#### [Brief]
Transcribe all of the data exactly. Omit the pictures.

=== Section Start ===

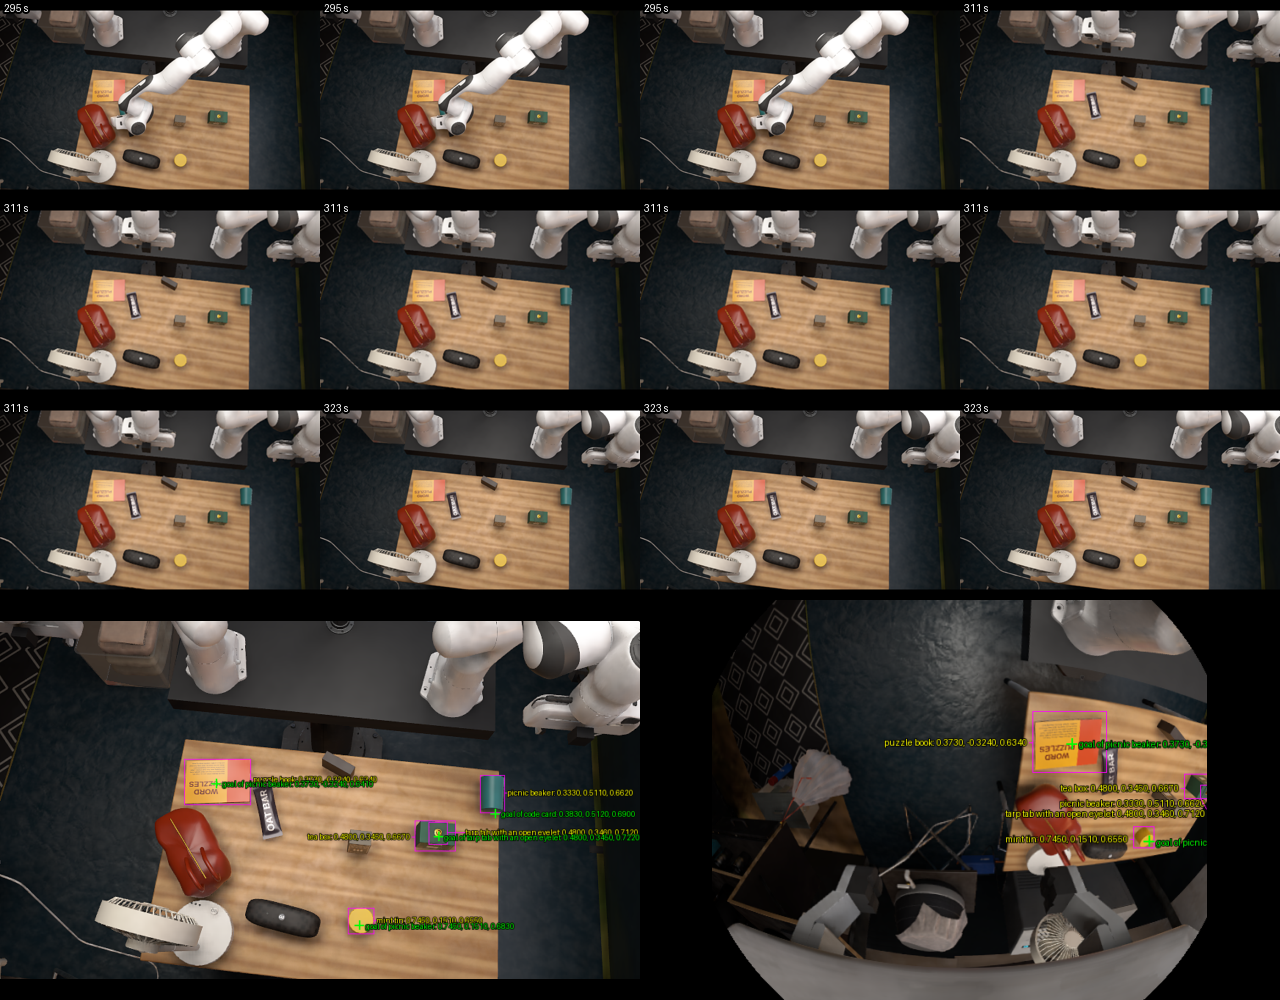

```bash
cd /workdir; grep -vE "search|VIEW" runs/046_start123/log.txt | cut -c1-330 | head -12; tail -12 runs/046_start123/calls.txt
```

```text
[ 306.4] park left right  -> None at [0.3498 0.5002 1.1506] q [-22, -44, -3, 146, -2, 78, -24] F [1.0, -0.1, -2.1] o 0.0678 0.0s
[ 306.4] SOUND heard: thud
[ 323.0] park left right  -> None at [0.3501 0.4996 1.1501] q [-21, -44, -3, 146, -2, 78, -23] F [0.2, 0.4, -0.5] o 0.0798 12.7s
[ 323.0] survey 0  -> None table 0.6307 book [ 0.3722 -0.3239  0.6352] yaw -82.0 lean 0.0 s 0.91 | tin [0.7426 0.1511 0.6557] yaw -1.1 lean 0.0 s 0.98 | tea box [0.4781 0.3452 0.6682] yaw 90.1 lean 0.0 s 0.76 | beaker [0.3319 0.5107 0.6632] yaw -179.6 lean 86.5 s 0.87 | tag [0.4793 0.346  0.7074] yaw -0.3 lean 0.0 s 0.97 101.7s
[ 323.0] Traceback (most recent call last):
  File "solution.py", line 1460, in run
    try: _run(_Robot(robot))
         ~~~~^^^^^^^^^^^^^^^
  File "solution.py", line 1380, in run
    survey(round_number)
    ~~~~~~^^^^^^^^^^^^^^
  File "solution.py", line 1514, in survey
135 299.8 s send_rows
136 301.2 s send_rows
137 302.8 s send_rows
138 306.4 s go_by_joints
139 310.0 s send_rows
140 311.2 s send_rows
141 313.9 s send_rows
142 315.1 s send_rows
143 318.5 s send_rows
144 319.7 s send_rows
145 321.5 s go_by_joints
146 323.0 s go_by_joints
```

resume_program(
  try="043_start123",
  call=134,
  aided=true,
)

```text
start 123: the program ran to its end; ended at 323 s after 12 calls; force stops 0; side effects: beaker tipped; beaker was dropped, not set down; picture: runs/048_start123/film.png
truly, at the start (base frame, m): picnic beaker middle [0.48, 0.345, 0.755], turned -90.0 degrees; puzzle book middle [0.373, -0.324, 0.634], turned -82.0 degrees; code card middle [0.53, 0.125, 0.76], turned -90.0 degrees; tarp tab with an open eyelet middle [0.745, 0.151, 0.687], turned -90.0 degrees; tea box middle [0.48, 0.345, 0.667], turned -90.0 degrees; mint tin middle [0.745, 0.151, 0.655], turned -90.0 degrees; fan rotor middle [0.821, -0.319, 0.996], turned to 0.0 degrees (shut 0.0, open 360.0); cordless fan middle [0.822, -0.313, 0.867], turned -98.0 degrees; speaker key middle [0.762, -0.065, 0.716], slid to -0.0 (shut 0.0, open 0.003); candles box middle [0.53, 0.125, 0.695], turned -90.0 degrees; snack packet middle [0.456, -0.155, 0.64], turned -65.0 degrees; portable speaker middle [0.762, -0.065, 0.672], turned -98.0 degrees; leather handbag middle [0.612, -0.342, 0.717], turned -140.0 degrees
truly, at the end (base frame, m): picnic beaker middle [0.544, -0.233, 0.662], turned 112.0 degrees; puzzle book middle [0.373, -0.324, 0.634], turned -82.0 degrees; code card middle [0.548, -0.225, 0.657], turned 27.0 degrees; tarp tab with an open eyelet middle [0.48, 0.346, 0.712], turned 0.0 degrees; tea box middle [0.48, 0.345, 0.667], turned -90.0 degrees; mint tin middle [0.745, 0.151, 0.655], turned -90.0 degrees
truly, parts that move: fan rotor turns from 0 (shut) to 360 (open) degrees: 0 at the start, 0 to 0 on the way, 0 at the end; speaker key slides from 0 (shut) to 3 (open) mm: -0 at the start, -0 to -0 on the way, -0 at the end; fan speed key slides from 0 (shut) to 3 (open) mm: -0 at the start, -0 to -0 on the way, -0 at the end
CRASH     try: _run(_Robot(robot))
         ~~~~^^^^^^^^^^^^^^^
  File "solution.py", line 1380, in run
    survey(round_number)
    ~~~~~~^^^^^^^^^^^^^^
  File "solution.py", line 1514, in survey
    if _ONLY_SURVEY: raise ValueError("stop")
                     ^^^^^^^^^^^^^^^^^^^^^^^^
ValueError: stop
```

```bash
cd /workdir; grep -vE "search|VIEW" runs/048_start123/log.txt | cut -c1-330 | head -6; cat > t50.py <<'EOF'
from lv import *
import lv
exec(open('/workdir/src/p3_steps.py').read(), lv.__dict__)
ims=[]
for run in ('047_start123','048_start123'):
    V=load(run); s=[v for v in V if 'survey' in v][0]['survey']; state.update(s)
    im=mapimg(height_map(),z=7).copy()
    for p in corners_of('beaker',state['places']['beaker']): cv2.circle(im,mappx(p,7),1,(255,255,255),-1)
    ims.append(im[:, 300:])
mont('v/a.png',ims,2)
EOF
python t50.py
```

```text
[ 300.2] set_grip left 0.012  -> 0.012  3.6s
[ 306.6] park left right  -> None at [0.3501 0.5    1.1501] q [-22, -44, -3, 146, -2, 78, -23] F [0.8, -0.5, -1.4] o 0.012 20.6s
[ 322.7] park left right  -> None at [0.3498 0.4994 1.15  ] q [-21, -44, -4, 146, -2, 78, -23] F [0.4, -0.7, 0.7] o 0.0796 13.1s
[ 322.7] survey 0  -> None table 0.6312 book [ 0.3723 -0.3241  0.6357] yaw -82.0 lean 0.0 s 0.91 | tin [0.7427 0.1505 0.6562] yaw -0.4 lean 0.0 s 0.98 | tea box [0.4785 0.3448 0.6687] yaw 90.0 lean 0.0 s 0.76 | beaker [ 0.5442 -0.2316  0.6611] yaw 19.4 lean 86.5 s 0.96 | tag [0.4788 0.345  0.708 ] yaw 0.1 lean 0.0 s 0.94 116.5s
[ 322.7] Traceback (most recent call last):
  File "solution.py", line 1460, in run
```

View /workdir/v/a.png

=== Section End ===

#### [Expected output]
```bash
cd /workdir; grep -vE "search|VIEW" runs/046_start123/log.txt | cut -c1-330 | head -12; tail -12 runs/046_start123/calls.txt
```

```text
[ 306.4] park left right  -> None at [0.3498 0.5002 1.1506] q [-22, -44, -3, 146, -2, 78, -24] F [1.0, -0.1, -2.1] o 0.0678 0.0s
[ 306.4] SOUND heard: thud
[ 323.0] park left right  -> None at [0.3501 0.4996 1.1501] q [-21, -44, -3, 146, -2, 78, -23] F [0.2, 0.4, -0.5] o 0.0798 12.7s
[ 323.0] survey 0  -> None table 0.6307 book [ 0.3722 -0.3239  0.6352] yaw -82.0 lean 0.0 s 0.91 | tin [0.7426 0.1511 0.6557] yaw -1.1 lean 0.0 s 0.98 | tea box [0.4781 0.3452 0.6682] yaw 90.1 lean 0.0 s 0.76 | beaker [0.3319 0.5107 0.6632] yaw -179.6 lean 86.5 s 0.87 | tag [0.4793 0.346  0.7074] yaw -0.3 lean 0.0 s 0.97 101.7s
[ 323.0] Traceback (most recent call last):
  File "solution.py", line 1460, in run
    try: _run(_Robot(robot))
         ~~~~^^^^^^^^^^^^^^^
  File "solution.py", line 1380, in run
    survey(round_number)
    ~~~~~~^^^^^^^^^^^^^^
  File "solution.py", line 1514, in survey
135 299.8 s send_rows
136 301.2 s send_rows
137 302.8 s send_rows
138 306.4 s go_by_joints
139 310.0 s send_rows
140 311.2 s send_rows
141 313.9 s send_rows
142 315.1 s send_rows
143 318.5 s send_rows
144 319.7 s send_rows
145 321.5 s go_by_joints
146 323.0 s go_by_joints
```

resume_program(
  try="043_start123",
  call=134,
  aided=true,
)

```text
start 123: the program ran to its end; ended at 323 s after 12 calls; force stops 0; side effects: beaker tipped; beaker was dropped, not set down; picture: runs/048_start123/film.png
truly, at the start (base frame, m): picnic beaker middle [0.48, 0.345, 0.755], turned -90.0 degrees; puzzle book middle [0.373, -0.324, 0.634], turned -82.0 degrees; code card middle [0.53, 0.125, 0.76], turned -90.0 degrees; tarp tab with an open eyelet middle [0.745, 0.151, 0.687], turned -90.0 degrees; tea box middle [0.48, 0.345, 0.667], turned -90.0 degrees; mint tin middle [0.745, 0.151, 0.655], turned -90.0 degrees; fan rotor middle [0.821, -0.319, 0.996], turned to 0.0 degrees (shut 0.0, open 360.0); cordless fan middle [0.822, -0.313, 0.867], turned -98.0 degrees; speaker key middle [0.762, -0.065, 0.716], slid to -0.0 (shut 0.0, open 0.003); candles box middle [0.53, 0.125, 0.695], turned -90.0 degrees; snack packet middle [0.456, -0.155, 0.64], turned -65.0 degrees; portable speaker middle [0.762, -0.065, 0.672], turned -98.0 degrees; leather handbag middle [0.612, -0.342, 0.717], turned -140.0 degrees
truly, at the end (base frame, m): picnic beaker middle [0.544, -0.233, 0.662], turned 112.0 degrees; puzzle book middle [0.373, -0.324, 0.634], turned -82.0 degrees; code card middle [0.548, -0.225, 0.657], turned 27.0 degrees; tarp tab with an open eyelet middle [0.48, 0.346, 0.712], turned 0.0 degrees; tea box middle [0.48, 0.345, 0.667], turned -90.0 degrees; mint tin middle [0.745, 0.151, 0.655], turned -90.0 degrees
truly, parts that move: fan rotor turns from 0 (shut) to 360 (open) degrees: 0 at the start, 0 to 0 on the way, 0 at the end; speaker key slides from 0 (shut) to 3 (open) mm: -0 at the start, -0 to -0 on the way, -0 at the end; fan speed key slides from 0 (shut) to 3 (open) mm: -0 at the start, -0 to -0 on the way, -0 at the end
CRASH     try: _run(_Robot(robot))
         ~~~~^^^^^^^^^^^^^^^
  File "solution.py", line 1380, in run
    survey(round_number)
    ~~~~~~^^^^^^^^^^^^^^
  File "solution.py", line 1514, in survey
    if _ONLY_SURVEY: raise ValueError("stop")
                     ^^^^^^^^^^^^^^^^^^^^^^^^
ValueError: stop
```

```bash
cd /workdir; grep -vE "search|VIEW" runs/048_start123/log.txt | cut -c1-330 | head -6; cat > t50.py <<'EOF'
from lv import *
import lv
exec(open('/workdir/src/p3_steps.py').read(), lv.__dict__)
ims=[]
for run in ('047_start123','048_start123'):
    V=load(run); s=[v for v in V if 'survey' in v][0]['survey']; state.update(s)
    im=mapimg(height_map(),z=7).copy()
    for p in corners_of('beaker',state['places']['beaker']): cv2.circle(im,mappx(p,7),1,(255,255,255),-1)
    ims.append(im[:, 300:])
mont('v/a.png',ims,2)
EOF
python t50.py
```

```text
[ 300.2] set_grip left 0.012  -> 0.012  3.6s
[ 306.6] park left right  -> None at [0.3501 0.5    1.1501] q [-22, -44, -3, 146, -2, 78, -23] F [0.8, -0.5, -1.4] o 0.012 20.6s
[ 322.7] park left right  -> None at [0.3498 0.4994 1.15  ] q [-21, -44, -4, 146, -2, 78, -23] F [0.4, -0.7, 0.7] o 0.0796 13.1s
[ 322.7] survey 0  -> None table 0.6312 book [ 0.3723 -0.3241  0.6357] yaw -82.0 lean 0.0 s 0.91 | tin [0.7427 0.1505 0.6562] yaw -0.4 lean 0.0 s 0.98 | tea box [0.4785 0.3448 0.6687] yaw 90.0 lean 0.0 s 0.76 | beaker [ 0.5442 -0.2316  0.6611] yaw 19.4 lean 86.5 s 0.96 | tag [0.4788 0.345  0.708 ] yaw 0.1 lean 0.0 s 0.94 116.5s
[ 322.7] Traceback (most recent call last):
  File "solution.py", line 1460, in run
```

View /workdir/v/a.png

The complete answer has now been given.